Lung impedance in healthy humans measured by forced oscillations from 0.01 to 0.1 Hz

Abstract

Lung impedance was measured from 0.01 to 0.1 Hz in six healthy adults by superimposing small-amplitude forced oscillations on spontaneous breathing. Measurements were made with an almost constant-volume input (160–180 ml) or with an almost constant-flow input (20–30 ml.s-1). No significant difference was found between the two conditions. Lung resistance (RL) sharply decreased from 0.97 kPa.l-1.s at 0.01 Hz to 0.27 kPa.l-1.s at 0.03 Hz and then mildly to 0.23 kPa.l-1.s at 0.1 Hz.
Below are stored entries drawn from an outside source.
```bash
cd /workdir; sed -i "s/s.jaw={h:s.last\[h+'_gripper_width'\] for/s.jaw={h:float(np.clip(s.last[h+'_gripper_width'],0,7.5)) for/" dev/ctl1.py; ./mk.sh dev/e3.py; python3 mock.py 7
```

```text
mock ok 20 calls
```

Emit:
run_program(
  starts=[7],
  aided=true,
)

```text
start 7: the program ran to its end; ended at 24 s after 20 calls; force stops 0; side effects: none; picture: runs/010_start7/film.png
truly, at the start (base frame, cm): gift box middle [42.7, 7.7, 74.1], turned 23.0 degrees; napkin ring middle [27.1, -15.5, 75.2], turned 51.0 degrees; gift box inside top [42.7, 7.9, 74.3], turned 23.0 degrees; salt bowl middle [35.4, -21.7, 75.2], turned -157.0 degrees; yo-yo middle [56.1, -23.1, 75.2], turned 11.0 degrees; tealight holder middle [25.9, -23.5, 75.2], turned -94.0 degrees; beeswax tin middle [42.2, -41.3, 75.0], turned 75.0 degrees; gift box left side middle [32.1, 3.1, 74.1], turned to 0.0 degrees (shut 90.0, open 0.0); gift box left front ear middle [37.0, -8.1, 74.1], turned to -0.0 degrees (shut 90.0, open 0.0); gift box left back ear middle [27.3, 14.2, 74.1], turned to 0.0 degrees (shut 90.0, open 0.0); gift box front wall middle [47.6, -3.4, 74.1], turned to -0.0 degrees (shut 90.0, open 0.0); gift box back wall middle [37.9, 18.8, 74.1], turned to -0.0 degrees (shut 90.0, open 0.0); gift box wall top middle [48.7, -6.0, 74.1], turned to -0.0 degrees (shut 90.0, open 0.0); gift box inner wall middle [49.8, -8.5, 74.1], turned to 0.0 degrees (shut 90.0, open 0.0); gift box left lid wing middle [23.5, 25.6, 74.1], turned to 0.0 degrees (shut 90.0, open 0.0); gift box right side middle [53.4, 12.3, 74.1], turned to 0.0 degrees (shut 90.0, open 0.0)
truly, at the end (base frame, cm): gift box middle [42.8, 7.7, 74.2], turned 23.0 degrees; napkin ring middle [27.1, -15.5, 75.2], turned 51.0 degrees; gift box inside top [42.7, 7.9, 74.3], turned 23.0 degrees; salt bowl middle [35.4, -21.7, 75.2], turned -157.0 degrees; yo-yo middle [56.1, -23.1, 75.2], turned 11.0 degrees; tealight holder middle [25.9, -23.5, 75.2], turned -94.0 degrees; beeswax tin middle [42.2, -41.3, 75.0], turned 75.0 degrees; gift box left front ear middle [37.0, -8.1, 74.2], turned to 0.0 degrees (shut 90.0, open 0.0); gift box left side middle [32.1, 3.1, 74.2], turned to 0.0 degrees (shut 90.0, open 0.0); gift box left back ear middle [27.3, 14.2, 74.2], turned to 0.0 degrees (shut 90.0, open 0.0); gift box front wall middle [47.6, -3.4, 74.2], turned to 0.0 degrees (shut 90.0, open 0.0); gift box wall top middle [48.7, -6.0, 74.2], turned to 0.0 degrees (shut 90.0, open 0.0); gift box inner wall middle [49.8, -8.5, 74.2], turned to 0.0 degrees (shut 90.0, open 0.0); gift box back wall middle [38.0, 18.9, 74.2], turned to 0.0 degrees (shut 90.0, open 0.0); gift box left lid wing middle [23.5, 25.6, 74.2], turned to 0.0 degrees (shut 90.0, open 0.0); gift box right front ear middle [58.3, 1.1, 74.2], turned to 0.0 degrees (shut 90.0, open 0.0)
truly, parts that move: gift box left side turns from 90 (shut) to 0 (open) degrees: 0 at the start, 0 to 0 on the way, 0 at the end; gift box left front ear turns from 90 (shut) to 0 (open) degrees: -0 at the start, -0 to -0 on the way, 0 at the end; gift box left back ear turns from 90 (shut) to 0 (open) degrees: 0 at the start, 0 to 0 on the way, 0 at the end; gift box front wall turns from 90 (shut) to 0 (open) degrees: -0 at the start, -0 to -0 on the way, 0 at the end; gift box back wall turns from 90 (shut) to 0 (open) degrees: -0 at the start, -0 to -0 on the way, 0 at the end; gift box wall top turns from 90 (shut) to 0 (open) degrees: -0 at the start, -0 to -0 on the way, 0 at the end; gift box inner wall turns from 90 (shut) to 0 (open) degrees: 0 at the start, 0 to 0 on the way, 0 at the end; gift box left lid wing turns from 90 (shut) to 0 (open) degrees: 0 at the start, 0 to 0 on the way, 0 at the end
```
Lung effective compliance (CL) decreased slightly and regularly from 0.01 Hz (2.38 l.kPa-1) to 0.1 Hz (1.93 l.kPa-1). The data were analyzed using a linear viscoelastic model adapted from Hildebrandt (J. Appl. Physiol. 28:365–372, 1970) and complemented by a Newtonian resistance (R): RL = R + B/(9.2f); CL = 1/(A + 0.25B + B.log2 pi f), where f is the frequency and B/A is an index of lung tissue viscoelasticity. A good fit was generally obtained, with an average difference of 10% between the observed and predicted values. The ratio B/A was not affected by the breathing and was 10.6 and 13.6% in the constant-volume and constant-flow conditions, respectively, which agrees with Hildebrandt's observations in isolated cat lungs. R was systematically larger than the plethysmographic airway resistance, suggesting that lung tissue resistance might also include a Newtonian component.